The witches and sorcerers of early times were a widely spread class who had retained the beliefs and traditions of heathenism with all its license and romance and charm of the forbidden. At their head were the Promethean Templars, at their tail all the ignorance and superstition of the time, and in their ranks every one who was oppressed or injured either by the nobility or the Church. They were treated with indescribable cruelty, in most cases worse than beasts of burden, for they were outraged in all their feelings, not at intervals for punishment, but habitually by custom, and they revenged themselves by secret orgies and fancied devil-worship, and occult ties, and stupendous sins, or what they fancied were such. I can seriously conceive—what no writer seems to have considered—that there must have been an immense satisfaction in selling or giving one’s self to the devil, or to any power which was at war with their oppressors. So they went by night, at the full moon, and sacrificed to Diana, or “later on” to Satan, and danced and rebelled. It is very well worth noting that we have all our accounts of sorcerers and heretics from Catholic priests, who had every earthly reason for misrepresenting them, and did so. In the vast amount of ancient witchcraft still surviving in Italy there is not much anti-Christianity, but a great deal of early heathenism. Diana, not Satan, is still the real head of the witches. The Italian witch, as the priest Grillandus said,
stole oil to make a love-charm. [269] But she did not, and does not say, as he declared, in doing so, “I renounce Christ.” There the priest plainly lied. The whole history of the witch mania is an ecclesiastical falsehood, in which such lies were subtly grafted on the truth. But in due time the Church, and the Protestants with them, created a Satanic witchcraft of their own, and it is this after-growth which is now regarded as witchcraft in truth.
Cain-worshippers and witches seem to have been all in the same boat. I think it very likely that in these two traditions which I have given we have a remnant of the actual literature of the Cainites, that Gnostic-revived and mystical sect of the Middle Ages. But I doubt not that its true origin is far older than Christianity, and lost in earliest time.

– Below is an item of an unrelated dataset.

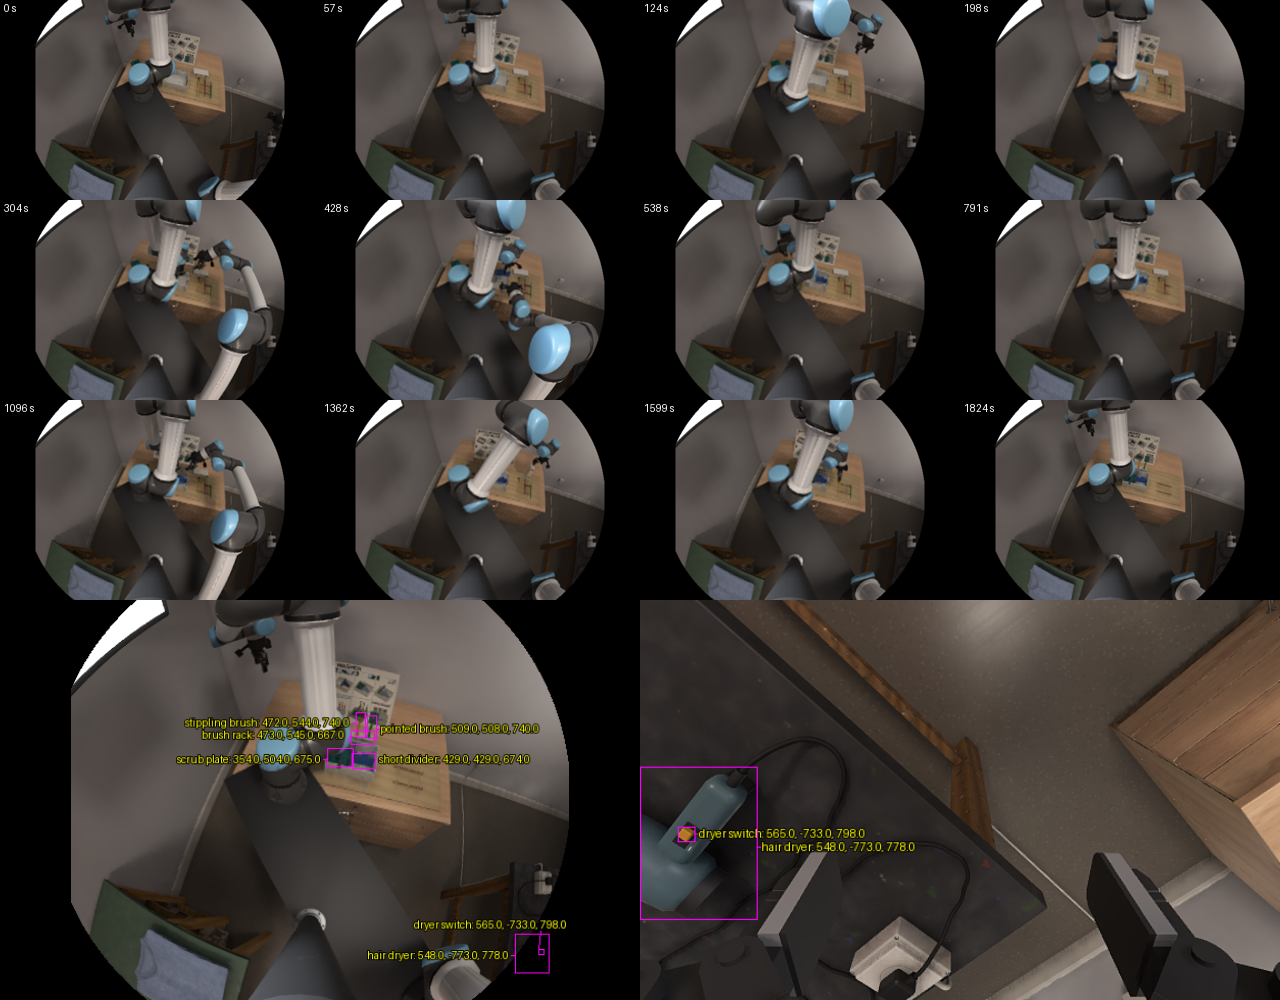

One last remark. We are told in the tale that Abel, having become rich, “cut” the Lord, or would speak to him no longer. I suppose that he dropped the synagogue and Yom kippur, and became a Reformirter, and his children in due time Goyim. Also that he wanted to become a wizard, which may be a hint that he was “no conjuror.” But it is seriously a proof of the naïveté, and consequent probable antiquity of the tale, that these details are not “wrote sarcastic,” nor intended for humour. And it is also interesting to observe how impartially the narrator declares that Cain was “a good man,” and how he, in pleading his own cause before the Lord, insists that in killing Abel he only inadvertently forgot himself for an instant. One almost expects to hear him promise that he will not do it again.